“Poetry is where things miss the mark or go against the grain. Like linking ‘library’ with ‘underwear’ instead of ‘books.'” – Lee Seong-bok, ‘Indeterminate Inflorescence’
It’s a good thing to do, close-reading poems. When you read a whole collection, some details get folded into the entire mass. I’m bad at remembering the titles of songs or poems or short stories or any component beyond the cover. A few details. The general vibe. That I can always remember. Subscribe to my blog about reading.
Anyway, it’s good to do these close readings, but I have to confess I’m incredibly nervous writing out my readings. On the podcast, there’s always a Bob to catch me if I stumble or affirm that I’m not an idiot. Here I just hit “schedule for tomorrow at 7:30” and then you get an email. That scares the hell outta me.
The lesson, as always, is do things face-to-face. Go find someone in the street, shout a poem at them, then tell them what you think it means. See their response.

Today we’re reading my friend Diannely Antigua, her poem “DIARY ENTRY #13: BEING SICK IS A ROMANTIC IDEA” from her book GOOD MONSTER.
quick note on formatting: I’m not sure if this newsletter hosting service, which I will be exiting soon, respects stanza breaks. I use the Block Quote function to maintain enjambment. Anyway, this poem has no stanza breaks, but last week’s poem was formatting incorrectly. This makes me feel like my heart is made of hornets, and like I disrespected Dr. Byas, even tho it wasn’t me, it was the Nazi-loving newsletter service I will be exiting soon. Anyway, this poem has no stanza breaks.
DIARY ENTRY #13: BEING SICK IS A ROMANTIC IDEA
It was the summer of pain, summer
of becoming the rhythm
of spasms down my cervical spine,
calling it a reunion of ache. I remember
the unbuttoned shirt felt like a grave,
and the grave like practicing the Bible
in a basement, or like being Achilles
in reverse. I was strong
from the ankles down, from my shallow
baptism in the Atlantic. As a child,
I’d heard a story about an angel so beautiful
she was evicted from heaven by the others,
made to live out her days trapped in flesh,
confined to a hospital bed. I’d like to pretend
God called on the phone every day—
a worried Father—or perhaps,
disguised as a nurse, brought her water
and pills. To say I’m not afraid of dying
is to admit I want to be stared at
like something to lose. I thought I could
leave with the dignity any breaking woman
would want. I haven’t been sleeping
or walking or kissing the people I love.
Sometimes my lips will graze an ear,
a freshly shaved neck.

Right away, this poem reads like exactly how it feels to be sick, either physically or emotionally. I get my depressive bouts, where I can’t respond to texts/messages/email and feel like the entire world and all I have to do in it is rapids after a rain storm. I also have a fun disease that sometimes makes it so that I’m in so much pain I can’t think and I can’t walk without a cane or crutches (or hardly at all) for days on end. This poem reads like how those times feel.

Here is where I invoke José Olivarez’s Line Break interview (Apple | Spotty) again and say that Diannely treats sadness and pain with rigor.
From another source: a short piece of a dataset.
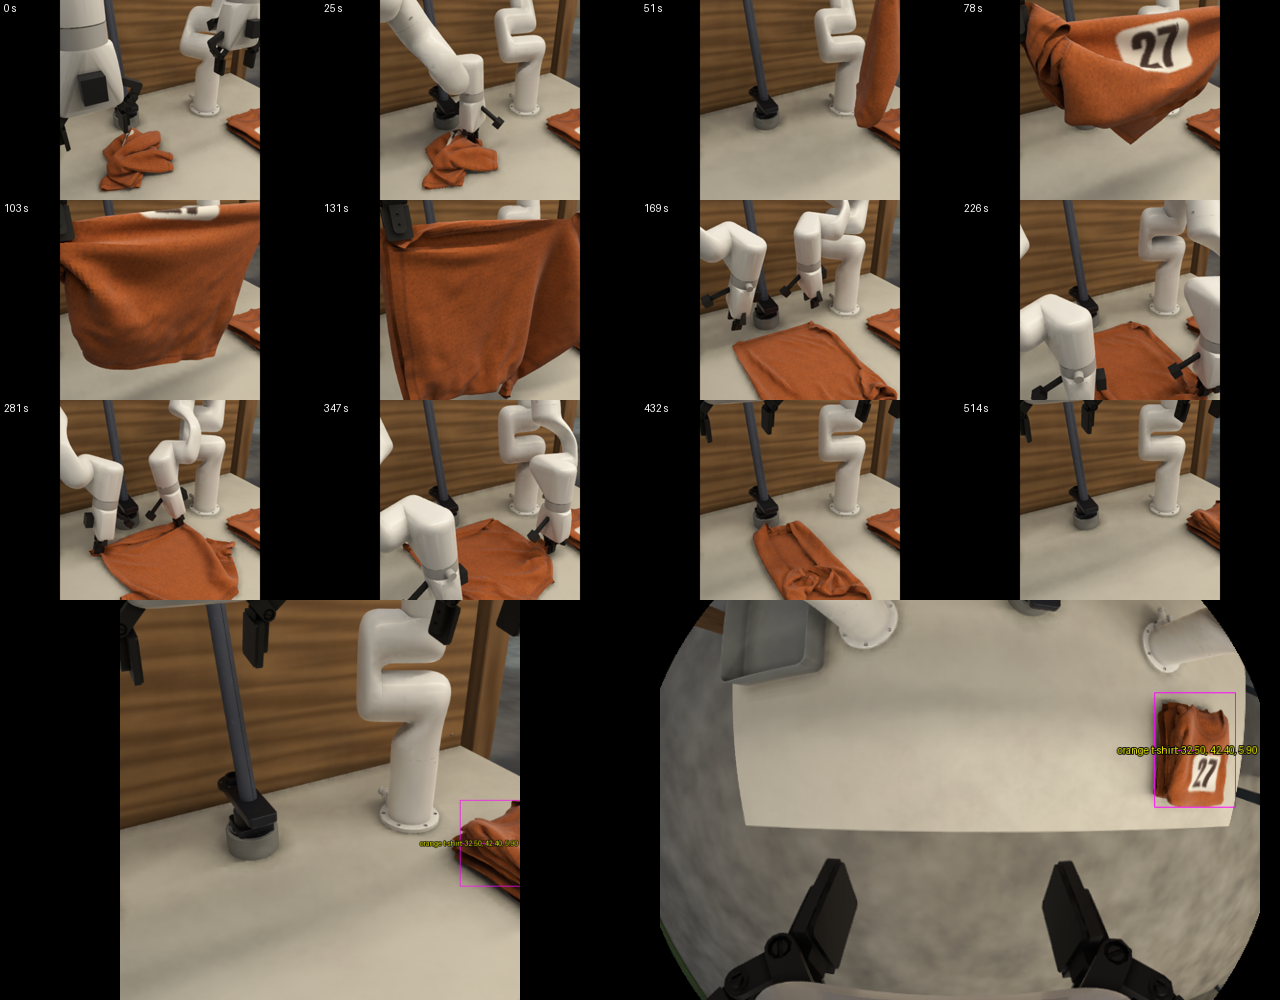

This is maybe her greatest strength as a poet (Bob’s too, you can see why they’re such good friends)—treating sadness with rigor. The feeling I get reading Diannely’s poetry isn’t overwhelming, the pull-of-gravity-on-my-body has shifted sadness, though. Nor is it pathetic poetry or helpless poetry. The sadness is infused, like the world has been brined in it, but I don’t always realize how profound the sadness until an errant grain of Kosher salt flakes over my tongue. This is the kind of sadness I want to read about in poetry.

How many days do you feel like Achilles in reverse? What an image that is. How often do you want to be stared at like something to lose? That thought immediately put me back on stage, staring out at a crowd whose faces I can’t see while the crash cymbal and ending chord of my band’s song rings out. You ever had your spine spasm in rhythms? It sucks. What an image that is.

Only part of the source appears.